I will post any photos for the record that might show something useful to others doing this in future.
Made a cardboard template of the frame holes with white spray paint and they will line up with the hitch receiver holes just fine.
This weekend the plan is to finish the rust preventive and gloss black paint, and maybe get at least the hitch receiver bolted on.
The tank itself will be a bitch but have no doubt that it will go in.
Brushed two coats of the rust preventer on everything I could reach yesterday, today sprayed 3 cans of the gloss black paint on everything, including the installed new nuts and washers.
Torqued the carriage bolts to the specified 165 ft. lb. and used red thread locker, plus there were lock washers in the hardware.
This thing will NEVER come loose.
Okay, all done, nothing of interest to show.
Hardest part today was hooking up the rubber lines from the filler neck to the tank.
Had to connect the rubber lines to the tank, and after lifting the tank up, shoving the rubber lines over the frame to meet the filler neck.

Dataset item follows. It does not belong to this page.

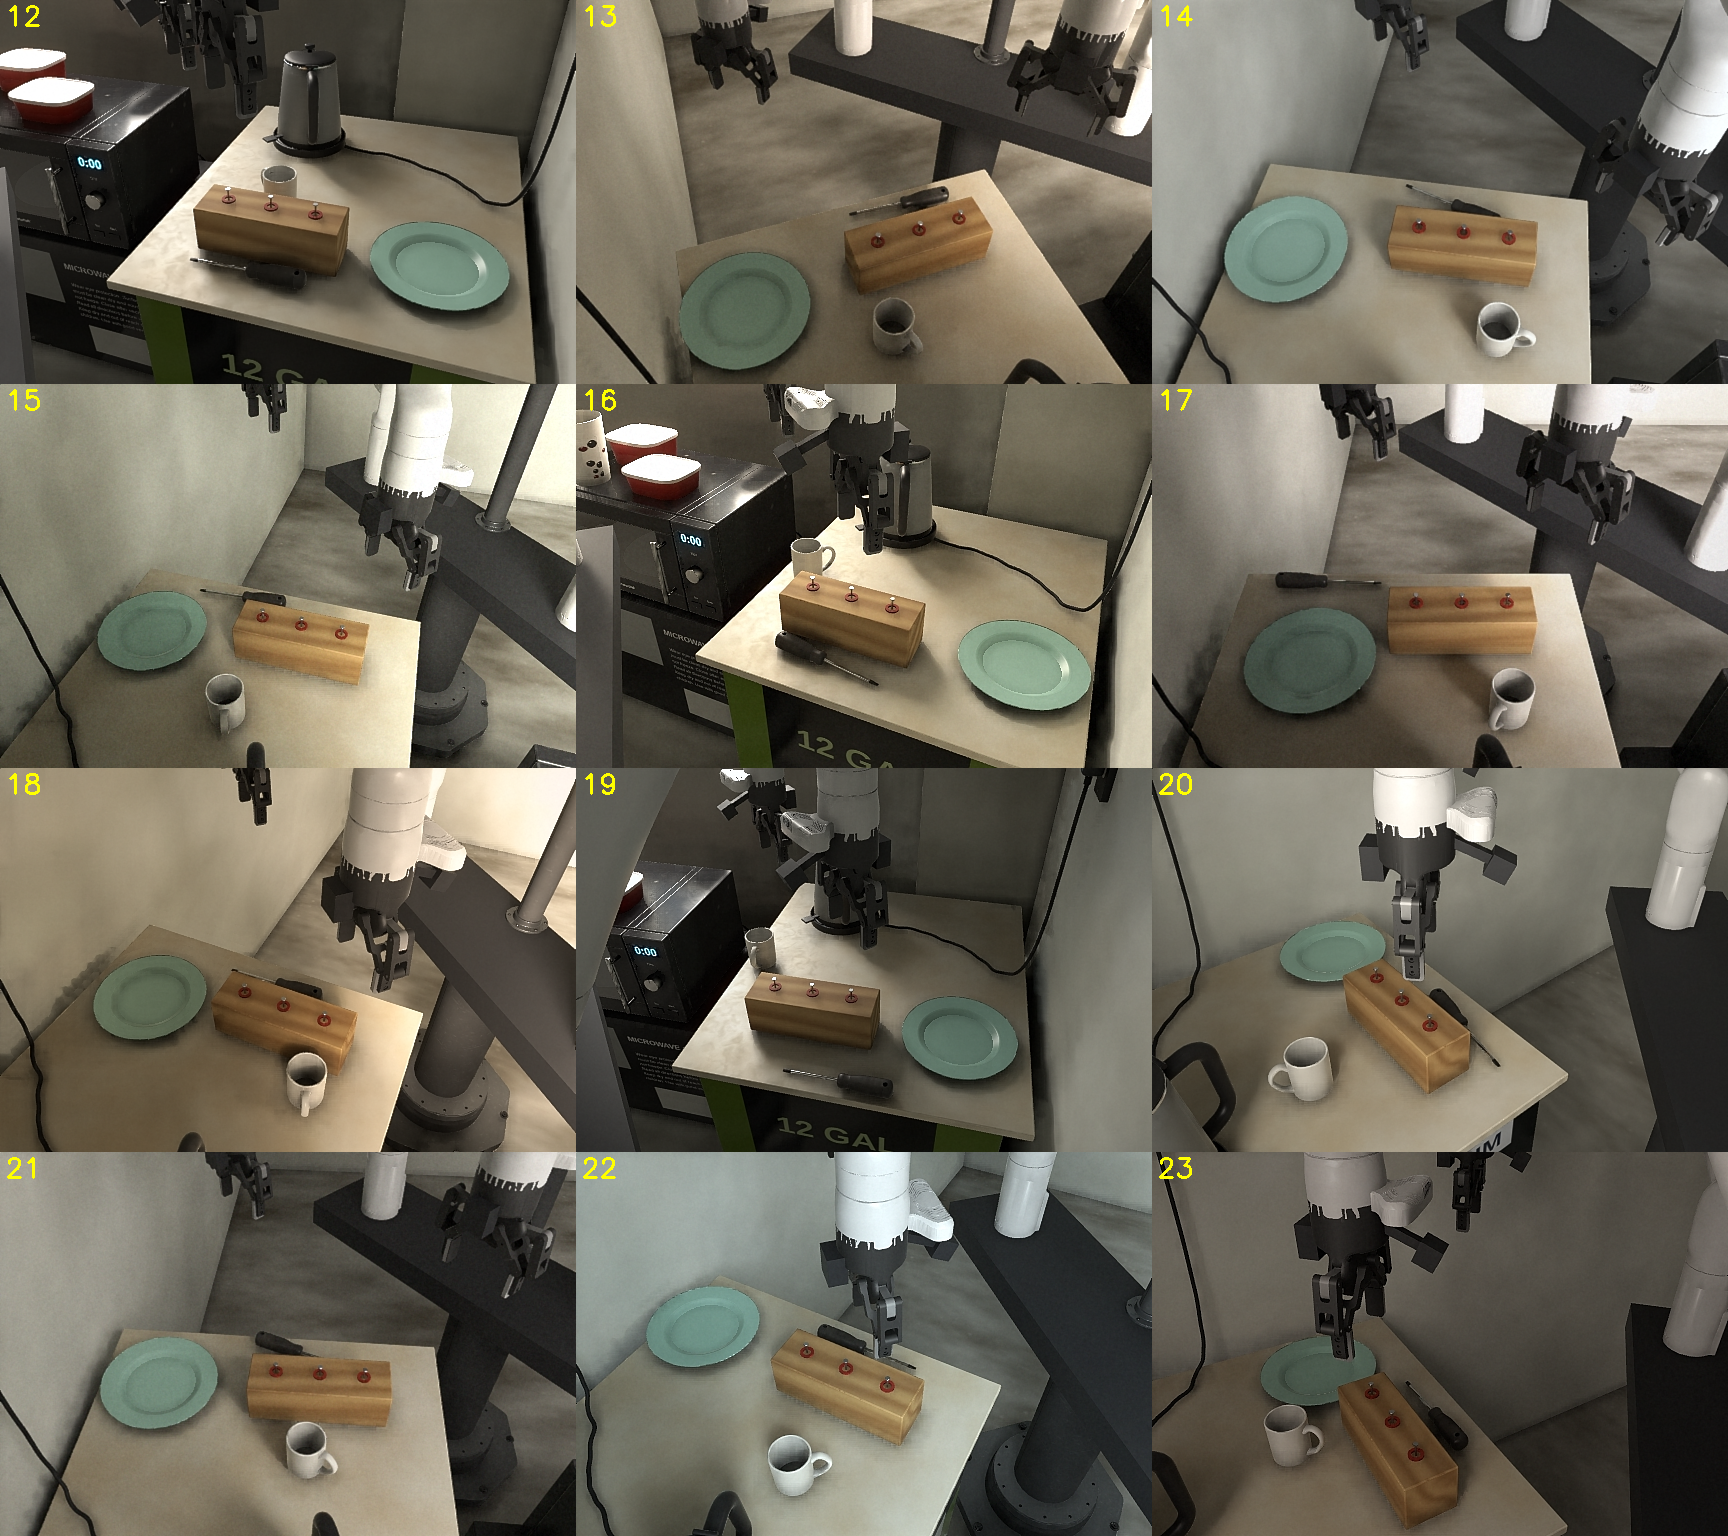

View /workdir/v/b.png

There is a small access between the frame and leaf springs to make those connections.
All in all, this is one bitch of a job to have to do.
Ford could have done a lot better getting access to the hitch receiver bolts instead of farting around with dropping the gas tank.
The only good thing about dropping the tank was access to a lot of otherwise inaccessible areas for rust control.
You will notice that I installed the filler neck upside down in the photo and discovered that after lifting the tank in place.
Further, I had the 1 1/2" rubber line 180 degrees the wrong way so it kinked too much.
I had to re-lower the tank, undo the hose clamps and re-arrange.
I'm usually pretty good at anticipating problems but this one caught me.
Can't decide whether I am more steamed at myself or Ford, so I choose to blame Ford.